I like your point #2 (the first section) above…

If Jesus had not made Himself equal to God, He would not have been crucified. Those were the charges.

Jesus did not make himself equal to God. For gave his son all of his power and authority , and the son eventually gives it back.

There are hints of polytheism among the early Christians including the New Testament passages.

1 John 3:9 No one who is born of God will continue to sin, because God’s seed remains in them; they cannot go on sinning, because they have been born of God.
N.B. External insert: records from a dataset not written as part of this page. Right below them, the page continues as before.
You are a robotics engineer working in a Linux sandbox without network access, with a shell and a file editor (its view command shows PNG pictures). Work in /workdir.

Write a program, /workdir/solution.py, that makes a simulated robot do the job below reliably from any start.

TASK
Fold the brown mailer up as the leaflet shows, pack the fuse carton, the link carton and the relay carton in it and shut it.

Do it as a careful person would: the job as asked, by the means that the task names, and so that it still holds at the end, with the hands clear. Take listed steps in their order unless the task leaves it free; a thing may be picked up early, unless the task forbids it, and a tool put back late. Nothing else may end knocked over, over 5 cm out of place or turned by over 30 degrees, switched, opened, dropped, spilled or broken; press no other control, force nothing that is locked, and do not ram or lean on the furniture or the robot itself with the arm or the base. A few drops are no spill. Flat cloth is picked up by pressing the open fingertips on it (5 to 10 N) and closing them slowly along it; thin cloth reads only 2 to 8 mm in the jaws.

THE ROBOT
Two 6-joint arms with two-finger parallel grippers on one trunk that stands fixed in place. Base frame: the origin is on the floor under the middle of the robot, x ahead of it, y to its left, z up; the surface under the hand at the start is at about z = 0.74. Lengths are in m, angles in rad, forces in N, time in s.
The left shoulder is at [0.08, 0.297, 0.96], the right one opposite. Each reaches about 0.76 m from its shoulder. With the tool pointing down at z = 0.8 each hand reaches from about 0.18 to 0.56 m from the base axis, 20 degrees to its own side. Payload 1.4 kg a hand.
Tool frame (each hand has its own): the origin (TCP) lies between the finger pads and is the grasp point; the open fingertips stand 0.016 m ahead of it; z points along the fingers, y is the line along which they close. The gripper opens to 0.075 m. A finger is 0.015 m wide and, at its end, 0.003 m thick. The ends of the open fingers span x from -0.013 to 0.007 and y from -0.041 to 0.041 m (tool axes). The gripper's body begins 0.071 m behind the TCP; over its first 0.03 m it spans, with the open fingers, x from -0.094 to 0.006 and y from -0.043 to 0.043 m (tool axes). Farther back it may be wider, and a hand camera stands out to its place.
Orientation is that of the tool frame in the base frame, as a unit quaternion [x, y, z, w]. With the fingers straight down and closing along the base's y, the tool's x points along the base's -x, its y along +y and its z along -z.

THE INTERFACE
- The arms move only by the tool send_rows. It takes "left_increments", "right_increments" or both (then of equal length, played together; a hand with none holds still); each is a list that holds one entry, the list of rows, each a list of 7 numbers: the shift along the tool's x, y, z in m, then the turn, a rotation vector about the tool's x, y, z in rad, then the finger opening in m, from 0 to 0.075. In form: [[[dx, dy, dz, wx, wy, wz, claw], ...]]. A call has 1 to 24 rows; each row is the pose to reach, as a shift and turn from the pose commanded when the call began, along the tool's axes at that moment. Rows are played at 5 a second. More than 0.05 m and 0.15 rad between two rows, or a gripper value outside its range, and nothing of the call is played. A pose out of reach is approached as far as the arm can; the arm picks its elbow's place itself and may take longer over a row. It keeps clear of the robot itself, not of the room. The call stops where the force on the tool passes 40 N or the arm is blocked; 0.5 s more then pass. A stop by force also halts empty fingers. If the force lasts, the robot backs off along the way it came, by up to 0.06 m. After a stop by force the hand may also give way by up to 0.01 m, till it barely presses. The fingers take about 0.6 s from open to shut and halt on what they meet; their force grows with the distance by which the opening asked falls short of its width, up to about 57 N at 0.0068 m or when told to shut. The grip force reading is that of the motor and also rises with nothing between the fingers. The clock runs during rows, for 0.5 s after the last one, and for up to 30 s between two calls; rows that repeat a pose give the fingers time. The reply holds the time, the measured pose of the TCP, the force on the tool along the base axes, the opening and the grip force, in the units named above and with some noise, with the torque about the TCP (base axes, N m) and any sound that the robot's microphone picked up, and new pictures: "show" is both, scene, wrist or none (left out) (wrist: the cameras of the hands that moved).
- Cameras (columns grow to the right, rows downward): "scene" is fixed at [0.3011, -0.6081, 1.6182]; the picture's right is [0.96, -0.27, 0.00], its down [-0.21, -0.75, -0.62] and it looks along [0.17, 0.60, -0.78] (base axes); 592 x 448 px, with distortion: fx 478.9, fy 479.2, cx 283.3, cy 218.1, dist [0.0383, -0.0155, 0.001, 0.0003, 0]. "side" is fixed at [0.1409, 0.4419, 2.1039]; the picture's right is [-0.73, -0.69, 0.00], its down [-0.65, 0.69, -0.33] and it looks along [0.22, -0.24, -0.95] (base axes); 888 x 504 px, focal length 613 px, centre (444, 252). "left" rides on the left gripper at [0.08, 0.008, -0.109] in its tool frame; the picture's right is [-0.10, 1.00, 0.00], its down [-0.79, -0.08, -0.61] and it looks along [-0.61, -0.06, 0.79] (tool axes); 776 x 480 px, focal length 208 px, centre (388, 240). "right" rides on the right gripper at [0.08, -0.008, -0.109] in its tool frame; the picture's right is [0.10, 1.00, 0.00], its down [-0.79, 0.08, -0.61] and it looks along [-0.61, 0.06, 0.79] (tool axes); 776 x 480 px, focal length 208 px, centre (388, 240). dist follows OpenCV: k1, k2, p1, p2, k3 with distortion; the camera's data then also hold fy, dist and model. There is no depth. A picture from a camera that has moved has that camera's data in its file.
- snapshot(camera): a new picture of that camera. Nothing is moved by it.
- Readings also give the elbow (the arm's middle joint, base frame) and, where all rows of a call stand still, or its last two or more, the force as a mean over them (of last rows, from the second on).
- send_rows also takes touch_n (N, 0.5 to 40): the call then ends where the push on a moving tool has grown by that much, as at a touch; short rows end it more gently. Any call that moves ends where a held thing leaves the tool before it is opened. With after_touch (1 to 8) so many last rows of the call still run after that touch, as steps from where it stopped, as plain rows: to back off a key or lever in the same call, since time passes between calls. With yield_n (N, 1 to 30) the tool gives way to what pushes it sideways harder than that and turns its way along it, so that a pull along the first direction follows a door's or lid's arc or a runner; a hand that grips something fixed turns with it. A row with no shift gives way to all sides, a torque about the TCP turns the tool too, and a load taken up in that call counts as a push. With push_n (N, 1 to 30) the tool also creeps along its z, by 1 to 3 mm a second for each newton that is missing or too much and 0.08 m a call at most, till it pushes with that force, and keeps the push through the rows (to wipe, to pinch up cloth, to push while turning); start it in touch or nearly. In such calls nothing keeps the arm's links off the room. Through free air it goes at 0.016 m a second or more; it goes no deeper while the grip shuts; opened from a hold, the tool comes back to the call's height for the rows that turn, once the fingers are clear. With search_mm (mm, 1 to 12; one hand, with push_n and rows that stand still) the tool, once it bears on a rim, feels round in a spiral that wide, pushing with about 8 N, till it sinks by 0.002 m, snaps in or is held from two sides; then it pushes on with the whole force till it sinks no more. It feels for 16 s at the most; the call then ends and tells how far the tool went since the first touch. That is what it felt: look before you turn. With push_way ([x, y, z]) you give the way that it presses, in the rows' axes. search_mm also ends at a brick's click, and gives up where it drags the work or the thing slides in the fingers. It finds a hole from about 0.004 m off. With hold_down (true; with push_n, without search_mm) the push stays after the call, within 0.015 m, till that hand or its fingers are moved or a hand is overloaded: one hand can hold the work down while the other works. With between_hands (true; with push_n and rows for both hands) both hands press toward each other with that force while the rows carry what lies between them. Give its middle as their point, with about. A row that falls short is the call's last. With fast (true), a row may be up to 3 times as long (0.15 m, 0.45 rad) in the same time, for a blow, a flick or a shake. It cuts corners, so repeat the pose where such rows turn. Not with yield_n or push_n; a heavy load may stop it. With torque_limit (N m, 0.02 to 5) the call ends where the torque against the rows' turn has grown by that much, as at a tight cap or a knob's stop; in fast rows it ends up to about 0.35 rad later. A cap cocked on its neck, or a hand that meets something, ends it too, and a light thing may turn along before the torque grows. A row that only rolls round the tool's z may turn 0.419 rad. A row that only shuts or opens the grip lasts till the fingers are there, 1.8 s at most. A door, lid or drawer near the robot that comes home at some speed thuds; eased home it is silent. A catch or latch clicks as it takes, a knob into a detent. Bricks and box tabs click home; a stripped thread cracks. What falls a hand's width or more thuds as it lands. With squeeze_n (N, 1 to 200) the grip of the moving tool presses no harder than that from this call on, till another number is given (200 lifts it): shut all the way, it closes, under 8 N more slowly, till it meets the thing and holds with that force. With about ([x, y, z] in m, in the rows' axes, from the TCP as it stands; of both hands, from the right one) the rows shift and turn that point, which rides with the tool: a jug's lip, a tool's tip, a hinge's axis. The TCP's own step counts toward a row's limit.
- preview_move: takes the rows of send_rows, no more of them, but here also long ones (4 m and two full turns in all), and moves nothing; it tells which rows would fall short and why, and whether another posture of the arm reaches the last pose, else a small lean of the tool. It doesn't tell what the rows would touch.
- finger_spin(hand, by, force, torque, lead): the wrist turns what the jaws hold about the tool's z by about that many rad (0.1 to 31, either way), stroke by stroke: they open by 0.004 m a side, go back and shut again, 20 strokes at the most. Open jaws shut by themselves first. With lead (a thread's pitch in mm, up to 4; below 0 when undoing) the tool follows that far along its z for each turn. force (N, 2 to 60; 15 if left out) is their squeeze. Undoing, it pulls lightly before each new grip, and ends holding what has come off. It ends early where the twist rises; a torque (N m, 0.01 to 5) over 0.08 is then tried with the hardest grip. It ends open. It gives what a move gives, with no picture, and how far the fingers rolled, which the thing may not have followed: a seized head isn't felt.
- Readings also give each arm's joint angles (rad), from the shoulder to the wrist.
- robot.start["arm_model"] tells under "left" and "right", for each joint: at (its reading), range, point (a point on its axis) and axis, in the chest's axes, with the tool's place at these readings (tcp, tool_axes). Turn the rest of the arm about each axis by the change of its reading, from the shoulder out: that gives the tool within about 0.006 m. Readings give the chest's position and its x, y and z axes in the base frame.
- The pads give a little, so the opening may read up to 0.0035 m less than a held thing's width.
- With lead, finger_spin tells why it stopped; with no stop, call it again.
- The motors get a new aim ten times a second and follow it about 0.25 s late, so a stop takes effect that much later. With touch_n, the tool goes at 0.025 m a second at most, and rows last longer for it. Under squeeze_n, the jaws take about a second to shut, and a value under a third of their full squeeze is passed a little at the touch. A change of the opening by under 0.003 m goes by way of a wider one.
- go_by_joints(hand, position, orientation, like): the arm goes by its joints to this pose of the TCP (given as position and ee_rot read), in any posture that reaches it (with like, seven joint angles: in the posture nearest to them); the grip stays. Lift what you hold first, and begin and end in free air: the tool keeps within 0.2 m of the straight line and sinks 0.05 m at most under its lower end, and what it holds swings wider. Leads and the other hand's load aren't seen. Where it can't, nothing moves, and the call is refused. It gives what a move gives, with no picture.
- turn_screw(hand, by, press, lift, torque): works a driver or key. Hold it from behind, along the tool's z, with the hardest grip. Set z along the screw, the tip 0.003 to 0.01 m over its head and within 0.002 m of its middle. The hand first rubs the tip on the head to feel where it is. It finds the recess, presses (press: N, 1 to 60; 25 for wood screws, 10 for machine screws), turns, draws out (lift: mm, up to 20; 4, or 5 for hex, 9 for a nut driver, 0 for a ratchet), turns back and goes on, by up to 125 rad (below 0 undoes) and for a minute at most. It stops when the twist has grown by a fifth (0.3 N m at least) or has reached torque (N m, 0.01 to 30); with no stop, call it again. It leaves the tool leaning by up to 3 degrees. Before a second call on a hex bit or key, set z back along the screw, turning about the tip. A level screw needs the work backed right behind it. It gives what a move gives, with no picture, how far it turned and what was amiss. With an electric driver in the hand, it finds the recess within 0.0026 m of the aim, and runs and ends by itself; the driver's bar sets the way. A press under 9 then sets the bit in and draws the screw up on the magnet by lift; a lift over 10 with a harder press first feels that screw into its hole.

Greek “seed” is the word for sperm. This is saying that people born of God have Gods seed implying divine nature.

1 Peter 1: 23 For you have been born again, not of perishable seed , but of imperishable, through the living and enduring word of God.

Same concept.

2 Peter 1: 4 Through these he has given us his very great and precious promises, so that through them you may participate in the divine nature , having escaped the corruption in the world caused by evil desires.

No this is false.Stop spreading false facts.This is not polytheism.Its the doctrine of Theosis in the Eastern Orthodox church.Also this is not a historical approach rather than the thoughts of the writter.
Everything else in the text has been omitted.